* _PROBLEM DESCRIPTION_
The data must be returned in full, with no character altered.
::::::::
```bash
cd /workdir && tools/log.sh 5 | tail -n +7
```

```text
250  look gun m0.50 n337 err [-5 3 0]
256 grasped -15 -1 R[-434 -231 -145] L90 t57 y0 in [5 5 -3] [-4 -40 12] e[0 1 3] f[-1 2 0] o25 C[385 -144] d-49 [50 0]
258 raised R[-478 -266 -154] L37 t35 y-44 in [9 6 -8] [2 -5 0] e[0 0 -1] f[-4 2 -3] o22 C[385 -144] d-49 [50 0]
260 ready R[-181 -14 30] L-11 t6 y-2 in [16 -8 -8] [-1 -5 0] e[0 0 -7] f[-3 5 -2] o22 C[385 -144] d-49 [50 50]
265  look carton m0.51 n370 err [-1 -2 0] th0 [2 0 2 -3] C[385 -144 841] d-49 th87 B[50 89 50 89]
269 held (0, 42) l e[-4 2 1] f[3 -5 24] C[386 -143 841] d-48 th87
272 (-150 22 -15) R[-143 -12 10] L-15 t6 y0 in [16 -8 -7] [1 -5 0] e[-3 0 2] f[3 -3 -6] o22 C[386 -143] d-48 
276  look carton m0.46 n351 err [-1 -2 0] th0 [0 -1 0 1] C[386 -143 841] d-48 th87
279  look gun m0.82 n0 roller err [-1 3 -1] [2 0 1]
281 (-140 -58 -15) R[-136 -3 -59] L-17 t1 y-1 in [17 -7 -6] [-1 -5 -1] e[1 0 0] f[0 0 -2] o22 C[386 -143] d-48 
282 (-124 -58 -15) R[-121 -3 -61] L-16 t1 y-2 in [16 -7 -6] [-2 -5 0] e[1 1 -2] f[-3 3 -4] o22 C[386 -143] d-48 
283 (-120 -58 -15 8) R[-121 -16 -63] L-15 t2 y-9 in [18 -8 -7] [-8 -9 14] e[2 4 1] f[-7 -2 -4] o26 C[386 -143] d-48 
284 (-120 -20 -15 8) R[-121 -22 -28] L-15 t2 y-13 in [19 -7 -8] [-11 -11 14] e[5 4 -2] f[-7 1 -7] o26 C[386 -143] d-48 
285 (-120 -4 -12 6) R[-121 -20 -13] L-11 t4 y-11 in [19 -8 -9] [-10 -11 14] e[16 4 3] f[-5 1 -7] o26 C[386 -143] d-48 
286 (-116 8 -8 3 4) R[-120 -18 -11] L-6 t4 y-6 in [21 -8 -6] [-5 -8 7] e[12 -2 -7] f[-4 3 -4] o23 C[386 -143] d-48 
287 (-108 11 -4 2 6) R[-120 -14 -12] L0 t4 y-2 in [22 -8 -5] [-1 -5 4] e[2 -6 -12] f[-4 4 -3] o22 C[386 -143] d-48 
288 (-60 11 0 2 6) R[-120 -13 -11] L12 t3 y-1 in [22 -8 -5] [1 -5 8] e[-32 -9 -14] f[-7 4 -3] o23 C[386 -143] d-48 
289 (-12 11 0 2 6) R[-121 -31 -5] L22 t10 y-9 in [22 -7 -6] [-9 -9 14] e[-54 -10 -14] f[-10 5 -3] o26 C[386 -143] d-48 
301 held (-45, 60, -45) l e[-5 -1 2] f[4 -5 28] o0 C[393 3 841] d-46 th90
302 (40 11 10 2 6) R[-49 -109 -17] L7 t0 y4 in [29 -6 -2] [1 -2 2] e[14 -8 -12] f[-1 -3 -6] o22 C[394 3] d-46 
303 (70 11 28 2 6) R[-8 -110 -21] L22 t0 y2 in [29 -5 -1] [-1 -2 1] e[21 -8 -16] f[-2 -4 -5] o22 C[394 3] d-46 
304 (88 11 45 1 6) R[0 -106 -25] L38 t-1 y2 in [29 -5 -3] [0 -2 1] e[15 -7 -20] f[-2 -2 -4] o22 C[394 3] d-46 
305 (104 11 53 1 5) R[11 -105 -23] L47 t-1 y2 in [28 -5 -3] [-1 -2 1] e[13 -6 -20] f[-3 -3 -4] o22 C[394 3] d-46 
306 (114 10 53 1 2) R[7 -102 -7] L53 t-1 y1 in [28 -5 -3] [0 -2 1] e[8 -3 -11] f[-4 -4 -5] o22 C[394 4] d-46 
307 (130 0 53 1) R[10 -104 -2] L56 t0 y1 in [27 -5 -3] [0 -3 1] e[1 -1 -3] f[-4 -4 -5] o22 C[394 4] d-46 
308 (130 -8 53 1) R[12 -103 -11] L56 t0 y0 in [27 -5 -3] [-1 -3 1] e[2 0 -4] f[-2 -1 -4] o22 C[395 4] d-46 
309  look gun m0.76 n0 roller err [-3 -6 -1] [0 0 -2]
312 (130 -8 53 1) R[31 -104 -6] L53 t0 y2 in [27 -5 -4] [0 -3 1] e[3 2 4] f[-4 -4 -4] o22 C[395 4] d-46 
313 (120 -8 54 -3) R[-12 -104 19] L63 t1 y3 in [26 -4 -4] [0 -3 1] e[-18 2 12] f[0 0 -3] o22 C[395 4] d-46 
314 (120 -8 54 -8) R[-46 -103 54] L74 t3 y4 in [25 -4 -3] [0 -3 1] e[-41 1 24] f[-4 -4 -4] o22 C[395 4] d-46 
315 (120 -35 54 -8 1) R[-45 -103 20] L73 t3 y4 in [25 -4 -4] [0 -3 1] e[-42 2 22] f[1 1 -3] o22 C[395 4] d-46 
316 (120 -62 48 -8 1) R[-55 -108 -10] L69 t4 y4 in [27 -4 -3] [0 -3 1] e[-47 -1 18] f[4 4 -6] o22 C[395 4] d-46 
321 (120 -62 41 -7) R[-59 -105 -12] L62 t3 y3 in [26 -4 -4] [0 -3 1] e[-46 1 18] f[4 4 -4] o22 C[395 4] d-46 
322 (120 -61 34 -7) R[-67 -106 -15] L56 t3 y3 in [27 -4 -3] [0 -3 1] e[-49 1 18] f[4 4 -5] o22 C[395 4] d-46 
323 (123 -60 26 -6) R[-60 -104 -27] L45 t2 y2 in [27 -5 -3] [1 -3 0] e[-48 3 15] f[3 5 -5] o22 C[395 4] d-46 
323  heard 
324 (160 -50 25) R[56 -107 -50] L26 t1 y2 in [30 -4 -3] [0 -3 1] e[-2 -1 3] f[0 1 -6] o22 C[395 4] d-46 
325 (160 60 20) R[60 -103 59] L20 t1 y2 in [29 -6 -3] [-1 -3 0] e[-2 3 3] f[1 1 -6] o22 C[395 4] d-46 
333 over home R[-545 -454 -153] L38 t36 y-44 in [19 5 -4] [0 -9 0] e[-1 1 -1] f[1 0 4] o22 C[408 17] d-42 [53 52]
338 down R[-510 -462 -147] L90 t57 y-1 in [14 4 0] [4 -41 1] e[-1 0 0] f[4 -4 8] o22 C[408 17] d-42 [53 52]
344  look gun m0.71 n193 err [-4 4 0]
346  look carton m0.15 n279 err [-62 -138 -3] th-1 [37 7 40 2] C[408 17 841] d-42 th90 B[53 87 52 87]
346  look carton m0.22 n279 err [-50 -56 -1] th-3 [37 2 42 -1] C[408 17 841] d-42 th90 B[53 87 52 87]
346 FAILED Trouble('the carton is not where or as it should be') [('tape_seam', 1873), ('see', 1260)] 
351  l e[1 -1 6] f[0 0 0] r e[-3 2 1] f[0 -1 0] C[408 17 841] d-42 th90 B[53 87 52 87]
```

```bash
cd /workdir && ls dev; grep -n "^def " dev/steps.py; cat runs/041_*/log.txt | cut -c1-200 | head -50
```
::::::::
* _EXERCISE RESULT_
```bash
cd /workdir && tools/log.sh 5 | tail -n +7
```

```text
250  look gun m0.50 n337 err [-5 3 0]
256 grasped -15 -1 R[-434 -231 -145] L90 t57 y0 in [5 5 -3] [-4 -40 12] e[0 1 3] f[-1 2 0] o25 C[385 -144] d-49 [50 0]
258 raised R[-478 -266 -154] L37 t35 y-44 in [9 6 -8] [2 -5 0] e[0 0 -1] f[-4 2 -3] o22 C[385 -144] d-49 [50 0]
260 ready R[-181 -14 30] L-11 t6 y-2 in [16 -8 -8] [-1 -5 0] e[0 0 -7] f[-3 5 -2] o22 C[385 -144] d-49 [50 50]
265  look carton m0.51 n370 err [-1 -2 0] th0 [2 0 2 -3] C[385 -144 841] d-49 th87 B[50 89 50 89]
269 held (0, 42) l e[-4 2 1] f[3 -5 24] C[386 -143 841] d-48 th87
272 (-150 22 -15) R[-143 -12 10] L-15 t6 y0 in [16 -8 -7] [1 -5 0] e[-3 0 2] f[3 -3 -6] o22 C[386 -143] d-48 
276  look carton m0.46 n351 err [-1 -2 0] th0 [0 -1 0 1] C[386 -143 841] d-48 th87
279  look gun m0.82 n0 roller err [-1 3 -1] [2 0 1]
281 (-140 -58 -15) R[-136 -3 -59] L-17 t1 y-1 in [17 -7 -6] [-1 -5 -1] e[1 0 0] f[0 0 -2] o22 C[386 -143] d-48 
282 (-124 -58 -15) R[-121 -3 -61] L-16 t1 y-2 in [16 -7 -6] [-2 -5 0] e[1 1 -2] f[-3 3 -4] o22 C[386 -143] d-48 
283 (-120 -58 -15 8) R[-121 -16 -63] L-15 t2 y-9 in [18 -8 -7] [-8 -9 14] e[2 4 1] f[-7 -2 -4] o26 C[386 -143] d-48 
284 (-120 -20 -15 8) R[-121 -22 -28] L-15 t2 y-13 in [19 -7 -8] [-11 -11 14] e[5 4 -2] f[-7 1 -7] o26 C[386 -143] d-48 
285 (-120 -4 -12 6) R[-121 -20 -13] L-11 t4 y-11 in [19 -8 -9] [-10 -11 14] e[16 4 3] f[-5 1 -7] o26 C[386 -143] d-48 
286 (-116 8 -8 3 4) R[-120 -18 -11] L-6 t4 y-6 in [21 -8 -6] [-5 -8 7] e[12 -2 -7] f[-4 3 -4] o23 C[386 -143] d-48 
287 (-108 11 -4 2 6) R[-120 -14 -12] L0 t4 y-2 in [22 -8 -5] [-1 -5 4] e[2 -6 -12] f[-4 4 -3] o22 C[386 -143] d-48 
288 (-60 11 0 2 6) R[-120 -13 -11] L12 t3 y-1 in [22 -8 -5] [1 -5 8] e[-32 -9 -14] f[-7 4 -3] o23 C[386 -143] d-48 
289 (-12 11 0 2 6) R[-121 -31 -5] L22 t10 y-9 in [22 -7 -6] [-9 -9 14] e[-54 -10 -14] f[-10 5 -3] o26 C[386 -143] d-48 
301 held (-45, 60, -45) l e[-5 -1 2] f[4 -5 28] o0 C[393 3 841] d-46 th90
302 (40 11 10 2 6) R[-49 -109 -17] L7 t0 y4 in [29 -6 -2] [1 -2 2] e[14 -8 -12] f[-1 -3 -6] o22 C[394 3] d-46 
303 (70 11 28 2 6) R[-8 -110 -21] L22 t0 y2 in [29 -5 -1] [-1 -2 1] e[21 -8 -16] f[-2 -4 -5] o22 C[394 3] d-46 
304 (88 11 45 1 6) R[0 -106 -25] L38 t-1 y2 in [29 -5 -3] [0 -2 1] e[15 -7 -20] f[-2 -2 -4] o22 C[394 3] d-46 
305 (104 11 53 1 5) R[11 -105 -23] L47 t-1 y2 in [28 -5 -3] [-1 -2 1] e[13 -6 -20] f[-3 -3 -4] o22 C[394 3] d-46 
306 (114 10 53 1 2) R[7 -102 -7] L53 t-1 y1 in [28 -5 -3] [0 -2 1] e[8 -3 -11] f[-4 -4 -5] o22 C[394 4] d-46 
307 (130 0 53 1) R[10 -104 -2] L56 t0 y1 in [27 -5 -3] [0 -3 1] e[1 -1 -3] f[-4 -4 -5] o22 C[394 4] d-46 
308 (130 -8 53 1) R[12 -103 -11] L56 t0 y0 in [27 -5 -3] [-1 -3 1] e[2 0 -4] f[-2 -1 -4] o22 C[395 4] d-46 
309  look gun m0.76 n0 roller err [-3 -6 -1] [0 0 -2]
312 (130 -8 53 1) R[31 -104 -6] L53 t0 y2 in [27 -5 -4] [0 -3 1] e[3 2 4] f[-4 -4 -4] o22 C[395 4] d-46 
313 (120 -8 54 -3) R[-12 -104 19] L63 t1 y3 in [26 -4 -4] [0 -3 1] e[-18 2 12] f[0 0 -3] o22 C[395 4] d-46 
314 (120 -8 54 -8) R[-46 -103 54] L74 t3 y4 in [25 -4 -3] [0 -3 1] e[-41 1 24] f[-4 -4 -4] o22 C[395 4] d-46 
315 (120 -35 54 -8 1) R[-45 -103 20] L73 t3 y4 in [25 -4 -4] [0 -3 1] e[-42 2 22] f[1 1 -3] o22 C[395 4] d-46 
316 (120 -62 48 -8 1) R[-55 -108 -10] L69 t4 y4 in [27 -4 -3] [0 -3 1] e[-47 -1 18] f[4 4 -6] o22 C[395 4] d-46 
321 (120 -62 41 -7) R[-59 -105 -12] L62 t3 y3 in [26 -4 -4] [0 -3 1] e[-46 1 18] f[4 4 -4] o22 C[395 4] d-46 
322 (120 -61 34 -7) R[-67 -106 -15] L56 t3 y3 in [27 -4 -3] [0 -3 1] e[-49 1 18] f[4 4 -5] o22 C[395 4] d-46 
323 (123 -60 26 -6) R[-60 -104 -27] L45 t2 y2 in [27 -5 -3] [1 -3 0] e[-48 3 15] f[3 5 -5] o22 C[395 4] d-46 
323  heard 
324 (160 -50 25) R[56 -107 -50] L26 t1 y2 in [30 -4 -3] [0 -3 1] e[-2 -1 3] f[0 1 -6] o22 C[395 4] d-46 
325 (160 60 20) R[60 -103 59] L20 t1 y2 in [29 -6 -3] [-1 -3 0] e[-2 3 3] f[1 1 -6] o22 C[395 4] d-46 
333 over home R[-545 -454 -153] L38 t36 y-44 in [19 5 -4] [0 -9 0] e[-1 1 -1] f[1 0 4] o22 C[408 17] d-42 [53 52]
338 down R[-510 -462 -147] L90 t57 y-1 in [14 4 0] [4 -41 1] e[-1 0 0] f[4 -4 8] o22 C[408 17] d-42 [53 52]
344  look gun m0.71 n193 err [-4 4 0]
346  look carton m0.15 n279 err [-62 -138 -3] th-1 [37 7 40 2] C[408 17 841] d-42 th90 B[53 87 52 87]
346  look carton m0.22 n279 err [-50 -56 -1] th-3 [37 2 42 -1] C[408 17 841] d-42 th90 B[53 87 52 87]
346 FAILED Trouble('the carton is not where or as it should be') [('tape_seam', 1873), ('see', 1260)] 
351  l e[1 -1 6] f[0 0 0] r e[-3 2 1] f[0 -1 0] C[408 17 841] d-42 th90 B[53 87 52 87]
```

```bash
cd /workdir && ls dev; grep -n "^def " dev/steps.py; cat runs/041_*/log.txt | cut -c1-200 | head -50
```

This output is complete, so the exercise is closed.